Выбрать главу

"Этот странный антимир". Михаил Эпштейн о самоуничтожении России

https://www.severreal.org/a/etot-strannyy-antimir-mihail-epshteyn-o-samounichtozhenii-rossii/32271528.html

" Русский антимир. Политика на грани апокалипсиса " – так называется новая книга философа Михаила Эпштейна, вышедшая в Нью-Йорке, в издательстве Franc Tireur USA . Это, гласит подзаголовок, "первая философская книга о первом годе войны". Корреспондент Север.Реалии поговорил с заслуженным профессором теории культуры и русской литературы американского университета Эмори Михаилом Эпштейном о том, почему, по его мнению, слово "Россия" сейчас "стало звучать неловко" и может ли в обозримом будущем оно зазвучать иначе.
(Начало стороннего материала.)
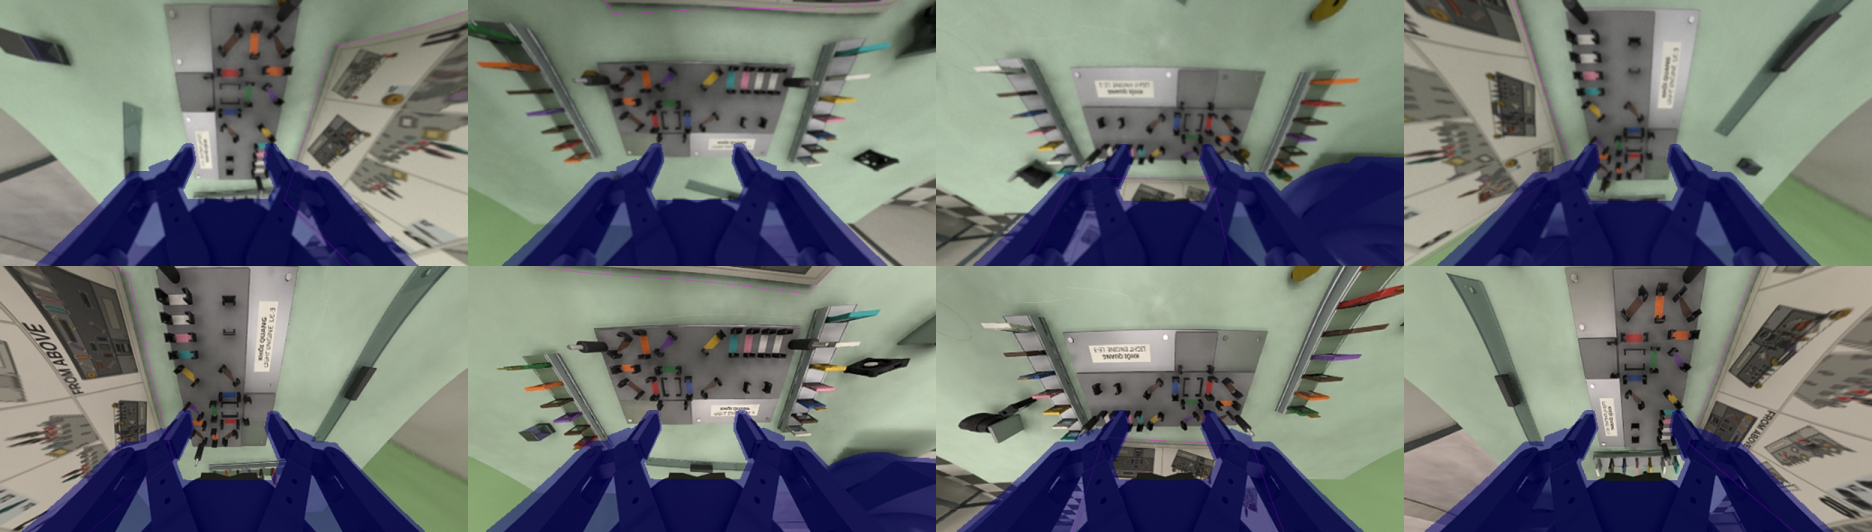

Михаил Эпштейн  – философ, культуролог, литературовед, лингвист, эссеист, автор более 40 книг и 800 статей, переведенных на десятки языков мира. Он пишет на русском и английском языках, его работы публиковались в ведущих научных журналах России и США. Не исключено, что популярность Михаила Эпштейна связана не только с глубокими идеями, которые он высказывает в своих книгах и статьях, но с необыкновенно живым и образным языком, которым они написаны и который выделяет его труды из потока сухих научных текстов, нередко слишком сложных для восприятия широкой публики. Михаил Эпштейн выступил инициатором конкурсов "Слово года" и "Неологизм год", которые проводятся в России с 2007 года. Среди книг Эпштейна – "Релятивистские модели в тоталитарном мышлении" (1991), "Великая Совь" (1994) – o тотемических основах тоталитарного общества, "Транскультурные эксперименты: Российская и американская модели творческой коммуникации" (1999), "Новое сектантство" (1993), "Религия после атеизма. Новые возможности теологии" (2013), "Проективный философский словарь" (2003, 2020). Книга 2016 года "От совка к бобку. Политика на грани гротеска" пытается ответить на вопрос о корнях противостояния России с Западом.

В своей новой книге Эпштейн утверждает:

"В результате всех тысячелетних метаморфоз возникло пространство для "идеального шторма", пустая воронка размером с самую большую страну мира, которая пытается втянуть в себя все, что ее окружает, и определяется не сама из себя, а лишь тем, чему она противостоит".

Объясняя название книги, Эпштейн приводит цитату из известного труда Дмитрия Лихачева, Александра Панченко и Наталии Понырко "Смех в Древней Руси" (1984): "…Антимир – это также и несамостоятельный мир. Он не может создать сам по себе замкнутую, внутренне уравновешенную систему. Это только теневой мир".

Концепция России как антимира начала формироваться у Михаила Эпштейна после грузинских событий 2008 года.

– Тогда началось саморазрушение России: тот антимир, который складывался в ней столетиями, вдруг резко проявился и, в конечном счете, возобладал. После августа 2008 года само слово "Россия" впервые на моей памяти стало звучать неловко, осудительно – даже в советские годы такого не было, тем более в два первых послесоветских десятилетия, когда с Россией связывали надежды на укрепление демократии во всем мире. Но в 2010-е годы все изменилось: время в России стало не только замедляться, но и поворачивать вспять, это было десятилетие исторических реконструкций. Еще в 2021 году я собирался озаглавить сборник своих текстов о современности "Двуликий Хронос", предполагая, что время, как маятник, раскачивается в обе стороны. А 24 февраля 2022-го стало понятно, что время уже превратилось в антивремя  – один из параметров антимира . У меня были, конечно, мрачные предчувствия, но что Россия так откровенно выйдет из подполья, переступит все границы, начнет навязывать миру "глупую волю" подпольного человека, – это было потрясением.

То есть вас подтолкнуло к написанию этой книги именно "исполнение времен" – последние зловещие события?

– Многие понятия и термины, которые я стал использовать с 2014 года, например, "шизофашизм", тогда еще не определились в полную меру. А 2022 год наполнил реальностью и такие кошмарные, как некрократия  (власть смерти) и онтоцид  (убийство бытия). В конце книги есть словарь антимира, около 30 понятий. Все они с безумной скоростью вдруг обрели конкретный и страшный смысл.